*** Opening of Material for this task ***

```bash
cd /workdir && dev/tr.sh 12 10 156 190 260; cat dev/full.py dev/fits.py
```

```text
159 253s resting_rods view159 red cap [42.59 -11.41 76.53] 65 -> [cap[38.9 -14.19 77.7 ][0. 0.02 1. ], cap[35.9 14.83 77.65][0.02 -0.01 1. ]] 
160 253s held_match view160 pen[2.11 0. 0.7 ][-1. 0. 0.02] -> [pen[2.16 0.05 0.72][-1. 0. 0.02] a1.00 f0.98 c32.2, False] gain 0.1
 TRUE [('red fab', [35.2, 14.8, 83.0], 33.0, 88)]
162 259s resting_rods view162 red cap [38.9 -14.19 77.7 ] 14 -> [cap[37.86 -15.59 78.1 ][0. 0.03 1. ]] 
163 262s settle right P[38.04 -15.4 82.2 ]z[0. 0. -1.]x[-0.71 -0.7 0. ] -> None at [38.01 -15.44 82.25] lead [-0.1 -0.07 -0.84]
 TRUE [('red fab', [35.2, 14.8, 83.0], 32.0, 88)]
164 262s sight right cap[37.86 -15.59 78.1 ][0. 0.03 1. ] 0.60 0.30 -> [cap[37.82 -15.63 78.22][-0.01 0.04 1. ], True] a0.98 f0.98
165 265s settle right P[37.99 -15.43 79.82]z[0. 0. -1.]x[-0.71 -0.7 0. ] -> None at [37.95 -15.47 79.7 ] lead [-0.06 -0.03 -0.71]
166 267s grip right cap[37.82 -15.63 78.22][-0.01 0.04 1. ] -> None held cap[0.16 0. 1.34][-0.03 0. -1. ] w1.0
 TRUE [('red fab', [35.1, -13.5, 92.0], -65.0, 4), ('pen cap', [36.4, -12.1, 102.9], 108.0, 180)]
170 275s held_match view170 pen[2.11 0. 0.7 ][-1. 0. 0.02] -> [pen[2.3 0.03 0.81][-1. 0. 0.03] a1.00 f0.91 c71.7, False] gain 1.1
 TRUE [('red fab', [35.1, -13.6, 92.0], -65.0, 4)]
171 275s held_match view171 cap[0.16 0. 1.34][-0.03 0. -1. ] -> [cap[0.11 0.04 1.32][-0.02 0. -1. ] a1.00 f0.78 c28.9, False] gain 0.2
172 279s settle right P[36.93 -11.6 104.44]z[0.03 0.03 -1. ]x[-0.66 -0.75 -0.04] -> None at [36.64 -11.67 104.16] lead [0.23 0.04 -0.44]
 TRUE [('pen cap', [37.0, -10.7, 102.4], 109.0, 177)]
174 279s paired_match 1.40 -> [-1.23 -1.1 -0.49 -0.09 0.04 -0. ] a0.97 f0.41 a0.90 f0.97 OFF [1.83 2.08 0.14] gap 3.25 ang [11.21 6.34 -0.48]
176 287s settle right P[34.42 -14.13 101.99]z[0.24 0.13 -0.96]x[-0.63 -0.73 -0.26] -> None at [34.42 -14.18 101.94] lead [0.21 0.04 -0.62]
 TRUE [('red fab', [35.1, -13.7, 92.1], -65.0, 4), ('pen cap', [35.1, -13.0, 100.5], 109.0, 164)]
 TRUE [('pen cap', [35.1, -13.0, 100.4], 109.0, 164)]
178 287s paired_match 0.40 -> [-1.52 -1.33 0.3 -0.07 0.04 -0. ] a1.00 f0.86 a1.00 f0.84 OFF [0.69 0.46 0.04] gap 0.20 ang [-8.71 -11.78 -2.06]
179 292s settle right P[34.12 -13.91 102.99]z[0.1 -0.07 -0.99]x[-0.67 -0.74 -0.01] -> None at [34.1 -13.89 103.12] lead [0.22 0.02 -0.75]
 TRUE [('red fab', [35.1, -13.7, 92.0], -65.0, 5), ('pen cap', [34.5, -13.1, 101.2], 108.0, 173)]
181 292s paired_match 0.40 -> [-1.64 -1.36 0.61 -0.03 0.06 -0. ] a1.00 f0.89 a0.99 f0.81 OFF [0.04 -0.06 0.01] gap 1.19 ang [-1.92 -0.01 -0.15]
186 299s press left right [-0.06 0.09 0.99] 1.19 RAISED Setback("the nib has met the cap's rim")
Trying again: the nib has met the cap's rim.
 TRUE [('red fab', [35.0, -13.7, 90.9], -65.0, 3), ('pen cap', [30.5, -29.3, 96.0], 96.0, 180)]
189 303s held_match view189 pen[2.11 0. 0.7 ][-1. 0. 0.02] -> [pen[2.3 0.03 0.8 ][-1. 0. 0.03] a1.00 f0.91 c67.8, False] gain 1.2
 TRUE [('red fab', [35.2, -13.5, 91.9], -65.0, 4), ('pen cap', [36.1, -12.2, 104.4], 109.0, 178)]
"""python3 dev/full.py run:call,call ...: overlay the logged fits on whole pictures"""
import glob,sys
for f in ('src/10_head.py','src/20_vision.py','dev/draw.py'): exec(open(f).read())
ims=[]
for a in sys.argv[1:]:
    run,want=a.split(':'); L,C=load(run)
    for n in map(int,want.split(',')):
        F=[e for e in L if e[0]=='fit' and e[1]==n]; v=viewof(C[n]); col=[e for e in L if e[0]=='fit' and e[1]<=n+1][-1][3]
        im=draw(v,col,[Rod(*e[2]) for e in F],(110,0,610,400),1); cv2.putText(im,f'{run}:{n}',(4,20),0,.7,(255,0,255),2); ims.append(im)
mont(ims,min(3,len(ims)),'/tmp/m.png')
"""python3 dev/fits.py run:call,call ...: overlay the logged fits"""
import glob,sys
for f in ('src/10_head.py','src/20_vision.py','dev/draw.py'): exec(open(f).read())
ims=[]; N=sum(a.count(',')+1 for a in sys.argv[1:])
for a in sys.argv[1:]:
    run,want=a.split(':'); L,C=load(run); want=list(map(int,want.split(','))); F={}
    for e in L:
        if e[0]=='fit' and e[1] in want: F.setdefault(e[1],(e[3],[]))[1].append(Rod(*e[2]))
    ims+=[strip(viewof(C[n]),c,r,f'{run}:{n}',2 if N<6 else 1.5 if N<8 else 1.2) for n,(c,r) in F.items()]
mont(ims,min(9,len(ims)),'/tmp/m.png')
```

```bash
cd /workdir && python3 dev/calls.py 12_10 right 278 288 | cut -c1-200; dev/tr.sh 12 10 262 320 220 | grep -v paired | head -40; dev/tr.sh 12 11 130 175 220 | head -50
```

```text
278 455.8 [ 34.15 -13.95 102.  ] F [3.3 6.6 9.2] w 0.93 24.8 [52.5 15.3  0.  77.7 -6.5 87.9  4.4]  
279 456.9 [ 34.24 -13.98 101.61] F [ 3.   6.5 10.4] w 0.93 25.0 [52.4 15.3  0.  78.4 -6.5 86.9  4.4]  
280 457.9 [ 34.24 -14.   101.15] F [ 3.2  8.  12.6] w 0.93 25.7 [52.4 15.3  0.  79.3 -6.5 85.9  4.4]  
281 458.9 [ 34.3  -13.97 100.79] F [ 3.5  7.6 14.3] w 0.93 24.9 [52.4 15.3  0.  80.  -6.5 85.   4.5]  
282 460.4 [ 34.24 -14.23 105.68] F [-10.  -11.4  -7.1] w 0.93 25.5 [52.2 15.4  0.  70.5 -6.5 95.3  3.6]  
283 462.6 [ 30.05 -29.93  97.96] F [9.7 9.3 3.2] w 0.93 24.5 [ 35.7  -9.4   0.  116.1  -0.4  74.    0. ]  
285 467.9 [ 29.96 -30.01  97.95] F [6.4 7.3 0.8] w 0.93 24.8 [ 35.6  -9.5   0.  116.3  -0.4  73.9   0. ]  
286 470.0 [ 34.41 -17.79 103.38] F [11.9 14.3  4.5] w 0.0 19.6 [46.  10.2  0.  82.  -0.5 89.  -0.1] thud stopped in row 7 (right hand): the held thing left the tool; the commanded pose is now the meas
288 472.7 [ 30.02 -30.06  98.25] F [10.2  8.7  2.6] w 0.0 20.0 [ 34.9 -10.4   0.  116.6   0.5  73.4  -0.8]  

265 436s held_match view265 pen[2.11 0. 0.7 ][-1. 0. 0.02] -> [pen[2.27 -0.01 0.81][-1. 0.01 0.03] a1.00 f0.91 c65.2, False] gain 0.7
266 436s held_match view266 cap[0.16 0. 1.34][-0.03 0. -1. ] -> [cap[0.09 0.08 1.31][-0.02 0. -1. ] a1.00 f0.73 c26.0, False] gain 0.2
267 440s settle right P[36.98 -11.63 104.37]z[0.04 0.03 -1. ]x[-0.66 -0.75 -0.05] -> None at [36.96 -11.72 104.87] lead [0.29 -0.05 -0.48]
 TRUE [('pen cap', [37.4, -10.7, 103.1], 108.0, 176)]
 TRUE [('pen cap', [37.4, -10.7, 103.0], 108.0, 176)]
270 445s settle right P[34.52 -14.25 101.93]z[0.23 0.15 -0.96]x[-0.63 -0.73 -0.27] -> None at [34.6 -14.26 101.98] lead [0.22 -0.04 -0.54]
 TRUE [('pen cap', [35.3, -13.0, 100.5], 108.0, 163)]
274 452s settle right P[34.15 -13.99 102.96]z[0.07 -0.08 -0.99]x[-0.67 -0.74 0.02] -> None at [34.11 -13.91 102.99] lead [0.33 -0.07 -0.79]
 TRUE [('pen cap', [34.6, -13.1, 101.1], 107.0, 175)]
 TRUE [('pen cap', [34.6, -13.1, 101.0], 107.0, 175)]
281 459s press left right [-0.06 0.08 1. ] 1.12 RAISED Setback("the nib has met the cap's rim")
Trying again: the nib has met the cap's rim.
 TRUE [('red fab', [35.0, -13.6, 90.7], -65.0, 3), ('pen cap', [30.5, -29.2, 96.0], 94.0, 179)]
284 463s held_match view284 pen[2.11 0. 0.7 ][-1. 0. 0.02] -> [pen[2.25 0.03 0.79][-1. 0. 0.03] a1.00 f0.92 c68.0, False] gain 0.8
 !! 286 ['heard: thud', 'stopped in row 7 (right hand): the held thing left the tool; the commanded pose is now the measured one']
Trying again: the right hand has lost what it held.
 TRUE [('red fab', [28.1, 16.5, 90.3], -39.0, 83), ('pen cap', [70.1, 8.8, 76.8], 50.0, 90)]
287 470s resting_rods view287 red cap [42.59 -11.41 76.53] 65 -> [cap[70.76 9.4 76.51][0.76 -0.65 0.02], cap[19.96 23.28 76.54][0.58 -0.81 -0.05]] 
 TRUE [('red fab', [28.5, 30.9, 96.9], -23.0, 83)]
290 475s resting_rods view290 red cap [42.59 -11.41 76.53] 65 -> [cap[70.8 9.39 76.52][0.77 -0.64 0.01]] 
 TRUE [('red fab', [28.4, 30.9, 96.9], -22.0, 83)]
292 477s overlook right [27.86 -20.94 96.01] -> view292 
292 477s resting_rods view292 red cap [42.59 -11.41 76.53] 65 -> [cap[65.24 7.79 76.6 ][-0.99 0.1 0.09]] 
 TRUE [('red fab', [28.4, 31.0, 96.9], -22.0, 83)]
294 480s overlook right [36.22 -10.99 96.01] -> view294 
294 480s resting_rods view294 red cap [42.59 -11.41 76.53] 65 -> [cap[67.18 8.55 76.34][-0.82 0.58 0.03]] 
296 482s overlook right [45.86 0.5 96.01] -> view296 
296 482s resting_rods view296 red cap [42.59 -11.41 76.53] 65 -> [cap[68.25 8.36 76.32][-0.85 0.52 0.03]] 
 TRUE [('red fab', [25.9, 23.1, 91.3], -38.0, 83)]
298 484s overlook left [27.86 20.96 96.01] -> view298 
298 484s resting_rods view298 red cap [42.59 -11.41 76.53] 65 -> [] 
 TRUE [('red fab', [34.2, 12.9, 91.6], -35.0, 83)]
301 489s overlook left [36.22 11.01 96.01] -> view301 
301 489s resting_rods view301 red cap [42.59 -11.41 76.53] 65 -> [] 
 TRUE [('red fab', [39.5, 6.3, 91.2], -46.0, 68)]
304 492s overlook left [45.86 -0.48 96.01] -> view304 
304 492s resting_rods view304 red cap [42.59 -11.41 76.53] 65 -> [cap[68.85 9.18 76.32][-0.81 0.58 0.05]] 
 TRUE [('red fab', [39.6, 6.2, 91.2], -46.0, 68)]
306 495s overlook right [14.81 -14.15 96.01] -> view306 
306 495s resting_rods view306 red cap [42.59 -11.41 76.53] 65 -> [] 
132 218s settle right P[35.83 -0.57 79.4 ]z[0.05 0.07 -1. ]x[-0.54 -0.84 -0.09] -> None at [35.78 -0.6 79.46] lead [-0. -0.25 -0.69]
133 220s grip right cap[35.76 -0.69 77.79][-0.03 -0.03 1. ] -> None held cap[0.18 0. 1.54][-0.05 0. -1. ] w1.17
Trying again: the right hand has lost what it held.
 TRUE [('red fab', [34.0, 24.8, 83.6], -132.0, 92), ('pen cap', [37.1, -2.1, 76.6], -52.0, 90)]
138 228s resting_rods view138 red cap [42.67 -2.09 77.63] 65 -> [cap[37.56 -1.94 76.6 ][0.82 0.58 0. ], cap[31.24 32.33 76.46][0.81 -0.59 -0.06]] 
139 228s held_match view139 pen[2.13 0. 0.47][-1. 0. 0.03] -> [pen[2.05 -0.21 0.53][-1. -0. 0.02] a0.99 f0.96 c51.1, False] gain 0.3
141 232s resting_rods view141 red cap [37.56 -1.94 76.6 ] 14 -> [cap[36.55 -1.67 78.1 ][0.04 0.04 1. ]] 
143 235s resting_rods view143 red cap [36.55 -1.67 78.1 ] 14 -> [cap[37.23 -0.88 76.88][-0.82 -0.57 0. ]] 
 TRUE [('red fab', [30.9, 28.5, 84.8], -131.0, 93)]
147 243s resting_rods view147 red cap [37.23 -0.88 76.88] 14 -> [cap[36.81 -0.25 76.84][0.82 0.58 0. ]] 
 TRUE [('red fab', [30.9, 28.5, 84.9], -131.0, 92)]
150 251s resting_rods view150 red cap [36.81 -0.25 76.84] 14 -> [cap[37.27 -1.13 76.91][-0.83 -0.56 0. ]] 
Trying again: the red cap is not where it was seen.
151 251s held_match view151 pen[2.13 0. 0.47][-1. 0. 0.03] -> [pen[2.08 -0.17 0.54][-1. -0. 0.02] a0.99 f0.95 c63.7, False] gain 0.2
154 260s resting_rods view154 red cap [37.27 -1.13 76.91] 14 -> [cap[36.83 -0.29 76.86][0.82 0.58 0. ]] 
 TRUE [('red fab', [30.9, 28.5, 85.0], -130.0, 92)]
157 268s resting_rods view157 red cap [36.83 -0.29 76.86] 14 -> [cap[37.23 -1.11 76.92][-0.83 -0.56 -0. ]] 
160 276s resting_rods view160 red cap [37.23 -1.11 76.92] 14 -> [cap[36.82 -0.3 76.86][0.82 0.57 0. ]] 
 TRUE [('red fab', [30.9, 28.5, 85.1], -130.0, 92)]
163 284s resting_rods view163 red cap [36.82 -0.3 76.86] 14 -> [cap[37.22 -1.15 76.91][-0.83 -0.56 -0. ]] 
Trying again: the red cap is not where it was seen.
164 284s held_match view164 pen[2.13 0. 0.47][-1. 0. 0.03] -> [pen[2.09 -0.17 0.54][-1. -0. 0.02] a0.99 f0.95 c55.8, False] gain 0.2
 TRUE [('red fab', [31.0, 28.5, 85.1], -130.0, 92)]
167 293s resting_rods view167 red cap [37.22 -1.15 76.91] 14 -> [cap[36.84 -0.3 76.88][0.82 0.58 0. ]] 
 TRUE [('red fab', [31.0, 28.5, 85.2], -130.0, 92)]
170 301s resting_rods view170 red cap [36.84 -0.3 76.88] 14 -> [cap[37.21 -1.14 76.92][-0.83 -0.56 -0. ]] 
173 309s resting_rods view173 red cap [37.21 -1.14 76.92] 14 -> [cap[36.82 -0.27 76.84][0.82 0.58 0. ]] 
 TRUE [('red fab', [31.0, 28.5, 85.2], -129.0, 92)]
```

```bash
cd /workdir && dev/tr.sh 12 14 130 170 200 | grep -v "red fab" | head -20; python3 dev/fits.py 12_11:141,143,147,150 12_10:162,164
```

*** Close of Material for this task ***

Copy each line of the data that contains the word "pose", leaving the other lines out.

286 470.0 [ 34.41 -17.79 103.38] F [11.9 14.3  4.5] w 0.0 19.6 [46.  10.2  0.  82.  -0.5 89.  -0.1] thud stopped in row 7 (right hand): the held thing left the tool; the commanded pose is now the meas
 !! 286 ['heard: thud', 'stopped in row 7 (right hand): the held thing left the tool; the commanded pose is now the measured one']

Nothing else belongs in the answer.